Eircom veut profiter du retour en grâce de l’Irlande pour revenir en Bourse

Détenu par ses créanciers depuis 2012, l’opérateur de télécoms irlandais envisage une introduction en Bourse pour assouplir un peu plus sa dette
Olivier Pinaud

Tout un symbole. Victime de l’exubérance des grandes années LBO et de la crise irlandaise, Eircom envisage un retour sur les marchés financiers. Passé en 2012 sous le contrôle de ses créanciers, l’opérateur historique de télécoms irlandais réfléchit à une introduction en Bourse (IPO) afin de conforter son redressement financier. Le groupe a engagé Rothschild pour l'épauler. D’autres options sont à l’étude, a précisé la direction d’Eircom.

Si la voie de l’IPO est retenue, ce serait la troisième fois pour Eircom. Après le fiasco de la privatisation de Telecom Eireann en 1999, suivie deux ans plus tard par son rachat par le consortium Valentia, l’opérateur avait été une nouvelle fois mis en Bourse en 2004. Avant de repasser dans les mains d’un fonds d’investissement, en l’occurrence celles de Babcock & Brown. Eircom avait été par la suite repris par Temasek. Cette succession de LBO a conduit à la création d’un stock de dette de plus de 4 milliards d’euros. Et poussé Eircom au redressement judiciaire en 2012.

Le groupe est détenu depuis par ses créanciers seniors, Blackstone en tête avec environ un quart du capital, suivi par Alcentra, Silver Point ou Anchorage Capital. Cette prise de contrôle s’était soldée par l’annulation de près d’un milliard d’euros de dette. La structure porte encore une dette de 2,35 milliards d’euros, soit plus de 6 fois l’Ebitda estimé pour l’exercice 2013-2014, selon Moody’s.

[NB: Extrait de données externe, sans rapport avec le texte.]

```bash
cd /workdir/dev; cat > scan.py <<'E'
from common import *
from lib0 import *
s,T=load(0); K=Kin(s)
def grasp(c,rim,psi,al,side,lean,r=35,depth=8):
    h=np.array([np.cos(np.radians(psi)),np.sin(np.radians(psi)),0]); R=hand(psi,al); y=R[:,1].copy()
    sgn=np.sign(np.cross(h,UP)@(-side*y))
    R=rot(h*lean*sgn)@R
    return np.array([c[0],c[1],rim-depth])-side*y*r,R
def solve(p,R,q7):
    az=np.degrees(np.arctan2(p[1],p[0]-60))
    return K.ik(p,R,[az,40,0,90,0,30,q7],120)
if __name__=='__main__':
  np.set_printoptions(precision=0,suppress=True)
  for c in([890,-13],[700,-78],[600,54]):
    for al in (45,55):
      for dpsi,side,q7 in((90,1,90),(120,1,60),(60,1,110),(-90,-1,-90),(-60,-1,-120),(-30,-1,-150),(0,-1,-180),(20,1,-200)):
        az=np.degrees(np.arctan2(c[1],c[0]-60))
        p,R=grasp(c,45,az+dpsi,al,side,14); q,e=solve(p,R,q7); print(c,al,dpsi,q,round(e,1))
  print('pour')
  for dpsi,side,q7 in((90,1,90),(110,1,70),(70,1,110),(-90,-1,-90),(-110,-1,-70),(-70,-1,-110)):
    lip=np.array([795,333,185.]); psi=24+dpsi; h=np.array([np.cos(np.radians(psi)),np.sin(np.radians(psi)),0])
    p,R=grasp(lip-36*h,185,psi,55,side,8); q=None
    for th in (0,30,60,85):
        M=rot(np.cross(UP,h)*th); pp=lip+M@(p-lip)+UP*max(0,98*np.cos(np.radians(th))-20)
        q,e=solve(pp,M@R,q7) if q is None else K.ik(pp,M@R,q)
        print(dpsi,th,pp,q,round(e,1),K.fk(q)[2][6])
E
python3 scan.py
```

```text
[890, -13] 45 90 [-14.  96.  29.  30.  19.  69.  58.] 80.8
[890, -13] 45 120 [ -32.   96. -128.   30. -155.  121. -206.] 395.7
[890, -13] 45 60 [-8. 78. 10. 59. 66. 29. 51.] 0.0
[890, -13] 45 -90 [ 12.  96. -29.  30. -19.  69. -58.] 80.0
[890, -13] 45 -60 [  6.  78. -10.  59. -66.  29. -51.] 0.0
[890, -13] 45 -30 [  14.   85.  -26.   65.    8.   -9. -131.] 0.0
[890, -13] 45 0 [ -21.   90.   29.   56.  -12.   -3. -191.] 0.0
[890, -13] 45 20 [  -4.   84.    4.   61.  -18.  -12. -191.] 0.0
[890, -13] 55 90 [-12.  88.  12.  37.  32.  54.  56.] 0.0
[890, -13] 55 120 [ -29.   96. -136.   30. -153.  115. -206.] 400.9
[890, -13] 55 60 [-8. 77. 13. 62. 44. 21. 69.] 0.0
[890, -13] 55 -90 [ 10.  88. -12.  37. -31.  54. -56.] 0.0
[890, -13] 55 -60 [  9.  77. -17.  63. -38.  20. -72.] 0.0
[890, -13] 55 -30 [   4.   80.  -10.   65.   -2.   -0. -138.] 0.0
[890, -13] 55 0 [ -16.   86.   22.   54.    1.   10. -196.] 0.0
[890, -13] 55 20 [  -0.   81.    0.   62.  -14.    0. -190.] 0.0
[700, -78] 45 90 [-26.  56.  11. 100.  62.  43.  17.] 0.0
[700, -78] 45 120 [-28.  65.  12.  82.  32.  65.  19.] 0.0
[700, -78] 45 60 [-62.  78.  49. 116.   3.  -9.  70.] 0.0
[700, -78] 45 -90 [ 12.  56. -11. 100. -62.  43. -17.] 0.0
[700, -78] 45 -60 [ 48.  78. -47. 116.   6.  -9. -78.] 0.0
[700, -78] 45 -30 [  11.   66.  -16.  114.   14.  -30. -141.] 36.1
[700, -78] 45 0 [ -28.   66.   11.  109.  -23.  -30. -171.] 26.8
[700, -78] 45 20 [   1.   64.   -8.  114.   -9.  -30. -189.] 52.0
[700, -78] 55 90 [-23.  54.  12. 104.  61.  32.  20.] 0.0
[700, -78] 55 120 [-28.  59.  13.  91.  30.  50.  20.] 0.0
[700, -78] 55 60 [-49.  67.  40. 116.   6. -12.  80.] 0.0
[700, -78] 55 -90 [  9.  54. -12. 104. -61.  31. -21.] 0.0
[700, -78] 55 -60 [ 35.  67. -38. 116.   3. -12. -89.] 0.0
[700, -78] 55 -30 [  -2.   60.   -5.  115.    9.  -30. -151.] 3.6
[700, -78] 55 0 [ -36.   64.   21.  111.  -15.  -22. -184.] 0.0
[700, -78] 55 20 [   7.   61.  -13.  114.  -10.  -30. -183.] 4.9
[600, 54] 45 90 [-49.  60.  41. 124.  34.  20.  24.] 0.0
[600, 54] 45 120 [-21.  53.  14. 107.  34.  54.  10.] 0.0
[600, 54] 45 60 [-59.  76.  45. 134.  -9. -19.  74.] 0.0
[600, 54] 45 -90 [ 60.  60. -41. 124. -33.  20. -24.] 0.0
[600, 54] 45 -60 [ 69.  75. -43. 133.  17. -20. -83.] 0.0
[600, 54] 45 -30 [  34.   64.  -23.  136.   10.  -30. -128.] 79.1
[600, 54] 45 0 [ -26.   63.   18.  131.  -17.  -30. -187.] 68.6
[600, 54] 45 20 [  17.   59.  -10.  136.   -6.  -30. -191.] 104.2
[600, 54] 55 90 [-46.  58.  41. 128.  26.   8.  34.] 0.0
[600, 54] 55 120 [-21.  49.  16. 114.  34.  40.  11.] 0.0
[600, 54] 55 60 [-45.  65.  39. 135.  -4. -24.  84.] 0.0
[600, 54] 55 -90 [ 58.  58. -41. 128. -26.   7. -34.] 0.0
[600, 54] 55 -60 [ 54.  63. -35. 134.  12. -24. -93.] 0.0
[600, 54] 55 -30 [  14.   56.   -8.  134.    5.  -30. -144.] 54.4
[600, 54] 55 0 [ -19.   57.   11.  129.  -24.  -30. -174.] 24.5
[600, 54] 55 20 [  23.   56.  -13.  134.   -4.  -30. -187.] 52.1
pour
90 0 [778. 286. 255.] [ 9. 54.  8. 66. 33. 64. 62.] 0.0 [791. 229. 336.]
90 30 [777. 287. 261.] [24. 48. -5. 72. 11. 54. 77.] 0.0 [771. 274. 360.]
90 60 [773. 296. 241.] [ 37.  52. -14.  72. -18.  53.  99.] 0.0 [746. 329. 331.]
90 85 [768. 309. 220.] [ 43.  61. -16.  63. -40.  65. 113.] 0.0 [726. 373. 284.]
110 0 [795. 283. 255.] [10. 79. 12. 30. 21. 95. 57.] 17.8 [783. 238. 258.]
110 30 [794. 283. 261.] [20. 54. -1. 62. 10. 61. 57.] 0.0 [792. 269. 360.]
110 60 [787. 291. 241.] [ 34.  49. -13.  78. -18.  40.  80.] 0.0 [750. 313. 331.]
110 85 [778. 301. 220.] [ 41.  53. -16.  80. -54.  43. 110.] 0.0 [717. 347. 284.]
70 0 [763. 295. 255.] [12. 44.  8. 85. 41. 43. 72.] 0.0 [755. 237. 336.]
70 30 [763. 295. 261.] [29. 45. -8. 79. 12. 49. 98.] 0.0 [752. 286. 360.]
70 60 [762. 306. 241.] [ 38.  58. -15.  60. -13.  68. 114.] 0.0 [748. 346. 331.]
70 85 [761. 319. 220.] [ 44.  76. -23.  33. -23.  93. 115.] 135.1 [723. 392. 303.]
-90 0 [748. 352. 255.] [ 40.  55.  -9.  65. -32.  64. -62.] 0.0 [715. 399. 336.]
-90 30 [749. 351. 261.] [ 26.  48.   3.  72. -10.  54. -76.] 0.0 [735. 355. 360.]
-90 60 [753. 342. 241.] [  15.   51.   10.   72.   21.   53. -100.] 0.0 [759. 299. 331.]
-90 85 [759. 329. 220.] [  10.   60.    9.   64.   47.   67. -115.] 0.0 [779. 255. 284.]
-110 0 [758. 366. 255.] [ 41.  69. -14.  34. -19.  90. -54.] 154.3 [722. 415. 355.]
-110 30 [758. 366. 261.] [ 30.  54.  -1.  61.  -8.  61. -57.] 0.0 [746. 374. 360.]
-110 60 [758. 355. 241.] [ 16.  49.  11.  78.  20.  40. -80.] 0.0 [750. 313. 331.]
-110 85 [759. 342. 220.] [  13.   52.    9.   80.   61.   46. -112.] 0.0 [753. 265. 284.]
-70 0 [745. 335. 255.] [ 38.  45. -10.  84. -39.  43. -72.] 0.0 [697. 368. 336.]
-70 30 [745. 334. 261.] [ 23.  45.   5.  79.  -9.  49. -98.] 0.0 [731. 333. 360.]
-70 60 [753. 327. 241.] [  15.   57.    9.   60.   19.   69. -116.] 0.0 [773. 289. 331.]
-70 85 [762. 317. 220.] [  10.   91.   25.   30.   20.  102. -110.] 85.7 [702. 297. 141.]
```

Eircom a préparé la voie à une mise en Bourse en obtenant en février dernier un réaménagement de 2 milliards d’euros de dette. La maturité de ses lignes a été allongée de deux ans à septembre 2019. La marge avait été augmentée de 25 points de base, à 425 pb au-dessus de l’Euribor. Le groupe avait également obtenu la portabilité de sa dette en cas de changement d’actionnaires ainsi que la possibilité de distribuer des dividendes en cas de mise en Bourse. Enfin, les prêteurs avaient accepté que la dette et le capital d’Eircom puissent désormais être traités séparément.

L’IPO d’Eircom symboliserait le retour progressif à la normale pour l’économie irlandaise, le pays ayant de nouveau accès aux marchés financiers. En un an, deux groupes irlandais d’immobilier sont entrés en Bourse. Un troisième doit suivre dans les prochaines semaines tandis que le groupe hôtelier Dalata est coté depuis la mi-mars.